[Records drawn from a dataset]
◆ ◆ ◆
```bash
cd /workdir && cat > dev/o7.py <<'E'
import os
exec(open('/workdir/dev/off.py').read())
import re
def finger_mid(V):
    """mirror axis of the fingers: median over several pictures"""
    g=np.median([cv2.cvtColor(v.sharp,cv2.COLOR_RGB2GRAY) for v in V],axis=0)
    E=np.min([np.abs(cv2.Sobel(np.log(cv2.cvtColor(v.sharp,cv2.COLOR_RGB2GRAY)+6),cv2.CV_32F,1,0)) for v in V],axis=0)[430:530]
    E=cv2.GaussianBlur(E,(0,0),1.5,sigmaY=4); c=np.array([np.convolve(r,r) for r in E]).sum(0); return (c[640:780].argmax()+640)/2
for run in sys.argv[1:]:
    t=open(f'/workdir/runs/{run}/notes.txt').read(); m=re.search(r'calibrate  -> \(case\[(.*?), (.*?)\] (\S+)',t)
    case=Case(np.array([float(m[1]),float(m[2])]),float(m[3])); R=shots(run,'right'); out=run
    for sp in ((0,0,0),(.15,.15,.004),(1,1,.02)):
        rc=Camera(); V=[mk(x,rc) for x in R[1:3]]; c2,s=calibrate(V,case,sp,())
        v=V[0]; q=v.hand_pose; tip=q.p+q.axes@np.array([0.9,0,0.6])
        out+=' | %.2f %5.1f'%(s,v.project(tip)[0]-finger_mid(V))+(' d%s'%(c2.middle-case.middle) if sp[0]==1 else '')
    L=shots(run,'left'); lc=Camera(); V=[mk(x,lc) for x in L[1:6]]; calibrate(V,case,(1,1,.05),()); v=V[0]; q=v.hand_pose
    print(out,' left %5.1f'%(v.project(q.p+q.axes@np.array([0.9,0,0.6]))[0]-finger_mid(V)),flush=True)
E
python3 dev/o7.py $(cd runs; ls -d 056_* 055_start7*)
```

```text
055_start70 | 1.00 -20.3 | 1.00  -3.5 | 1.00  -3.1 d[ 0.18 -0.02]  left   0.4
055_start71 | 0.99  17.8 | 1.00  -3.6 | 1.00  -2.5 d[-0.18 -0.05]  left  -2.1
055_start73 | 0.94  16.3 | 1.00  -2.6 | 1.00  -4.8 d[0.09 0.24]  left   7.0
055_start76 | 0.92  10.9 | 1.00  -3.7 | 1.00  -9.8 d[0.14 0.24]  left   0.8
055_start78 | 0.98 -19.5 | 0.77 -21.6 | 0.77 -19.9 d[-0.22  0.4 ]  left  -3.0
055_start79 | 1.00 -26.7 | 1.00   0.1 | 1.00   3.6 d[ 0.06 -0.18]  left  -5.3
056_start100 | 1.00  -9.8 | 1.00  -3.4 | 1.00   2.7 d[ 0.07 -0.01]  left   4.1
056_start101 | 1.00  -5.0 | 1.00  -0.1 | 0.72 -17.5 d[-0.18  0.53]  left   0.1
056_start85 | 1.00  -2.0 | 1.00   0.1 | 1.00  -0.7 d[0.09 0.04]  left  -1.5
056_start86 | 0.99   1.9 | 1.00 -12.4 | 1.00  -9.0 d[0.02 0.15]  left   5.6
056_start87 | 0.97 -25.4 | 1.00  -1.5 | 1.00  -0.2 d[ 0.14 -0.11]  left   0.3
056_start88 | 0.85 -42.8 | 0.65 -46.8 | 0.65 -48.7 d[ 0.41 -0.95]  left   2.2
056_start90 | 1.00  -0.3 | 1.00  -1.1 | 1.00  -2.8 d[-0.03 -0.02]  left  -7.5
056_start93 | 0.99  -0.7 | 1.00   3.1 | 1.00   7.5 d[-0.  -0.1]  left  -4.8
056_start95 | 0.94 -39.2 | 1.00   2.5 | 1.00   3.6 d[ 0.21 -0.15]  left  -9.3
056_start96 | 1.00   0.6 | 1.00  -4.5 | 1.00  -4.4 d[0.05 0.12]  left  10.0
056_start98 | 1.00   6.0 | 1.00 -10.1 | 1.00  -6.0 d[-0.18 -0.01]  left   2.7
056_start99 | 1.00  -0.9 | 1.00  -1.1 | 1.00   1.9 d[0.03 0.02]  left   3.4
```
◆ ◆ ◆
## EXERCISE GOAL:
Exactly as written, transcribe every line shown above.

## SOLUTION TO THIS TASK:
```bash
cd /workdir && cat > dev/o7.py <<'E'
import os
exec(open('/workdir/dev/off.py').read())
import re
def finger_mid(V):
    """mirror axis of the fingers: median over several pictures"""
    g=np.median([cv2.cvtColor(v.sharp,cv2.COLOR_RGB2GRAY) for v in V],axis=0)
    E=np.min([np.abs(cv2.Sobel(np.log(cv2.cvtColor(v.sharp,cv2.COLOR_RGB2GRAY)+6),cv2.CV_32F,1,0)) for v in V],axis=0)[430:530]
    E=cv2.GaussianBlur(E,(0,0),1.5,sigmaY=4); c=np.array([np.convolve(r,r) for r in E]).sum(0); return (c[640:780].argmax()+640)/2
for run in sys.argv[1:]:
    t=open(f'/workdir/runs/{run}/notes.txt').read(); m=re.search(r'calibrate  -> \(case\[(.*?), (.*?)\] (\S+)',t)
    case=Case(np.array([float(m[1]),float(m[2])]),float(m[3])); R=shots(run,'right'); out=run
    for sp in ((0,0,0),(.15,.15,.004),(1,1,.02)):
        rc=Camera(); V=[mk(x,rc) for x in R[1:3]]; c2,s=calibrate(V,case,sp,())
        v=V[0]; q=v.hand_pose; tip=q.p+q.axes@np.array([0.9,0,0.6])
        out+=' | %.2f %5.1f'%(s,v.project(tip)[0]-finger_mid(V))+(' d%s'%(c2.middle-case.middle) if sp[0]==1 else '')
    L=shots(run,'left'); lc=Camera(); V=[mk(x,lc) for x in L[1:6]]; calibrate(V,case,(1,1,.05),()); v=V[0]; q=v.hand_pose
    print(out,' left %5.1f'%(v.project(q.p+q.axes@np.array([0.9,0,0.6]))[0]-finger_mid(V)),flush=True)
E
python3 dev/o7.py $(cd runs; ls -d 056_* 055_start7*)
```

```text
055_start70 | 1.00 -20.3 | 1.00  -3.5 | 1.00  -3.1 d[ 0.18 -0.02]  left   0.4
055_start71 | 0.99  17.8 | 1.00  -3.6 | 1.00  -2.5 d[-0.18 -0.05]  left  -2.1
055_start73 | 0.94  16.3 | 1.00  -2.6 | 1.00  -4.8 d[0.09 0.24]  left   7.0
055_start76 | 0.92  10.9 | 1.00  -3.7 | 1.00  -9.8 d[0.14 0.24]  left   0.8
055_start78 | 0.98 -19.5 | 0.77 -21.6 | 0.77 -19.9 d[-0.22  0.4 ]  left  -3.0
055_start79 | 1.00 -26.7 | 1.00   0.1 | 1.00   3.6 d[ 0.06 -0.18]  left  -5.3
056_start100 | 1.00  -9.8 | 1.00  -3.4 | 1.00   2.7 d[ 0.07 -0.01]  left   4.1
056_start101 | 1.00  -5.0 | 1.00  -0.1 | 0.72 -17.5 d[-0.18  0.53]  left   0.1
056_start85 | 1.00  -2.0 | 1.00   0.1 | 1.00  -0.7 d[0.09 0.04]  left  -1.5
056_start86 | 0.99   1.9 | 1.00 -12.4 | 1.00  -9.0 d[0.02 0.15]  left   5.6
056_start87 | 0.97 -25.4 | 1.00  -1.5 | 1.00  -0.2 d[ 0.14 -0.11]  left   0.3
056_start88 | 0.85 -42.8 | 0.65 -46.8 | 0.65 -48.7 d[ 0.41 -0.95]  left   2.2
056_start90 | 1.00  -0.3 | 1.00  -1.1 | 1.00  -2.8 d[-0.03 -0.02]  left  -7.5
056_start93 | 0.99  -0.7 | 1.00   3.1 | 1.00   7.5 d[-0.  -0.1]  left  -4.8
056_start95 | 0.94 -39.2 | 1.00   2.5 | 1.00   3.6 d[ 0.21 -0.15]  left  -9.3
056_start96 | 1.00   0.6 | 1.00  -4.5 | 1.00  -4.4 d[0.05 0.12]  left  10.0
056_start98 | 1.00   6.0 | 1.00 -10.1 | 1.00  -6.0 d[-0.18 -0.01]  left   2.7
056_start99 | 1.00  -0.9 | 1.00  -1.1 | 1.00   1.9 d[0.03 0.02]  left   3.4
```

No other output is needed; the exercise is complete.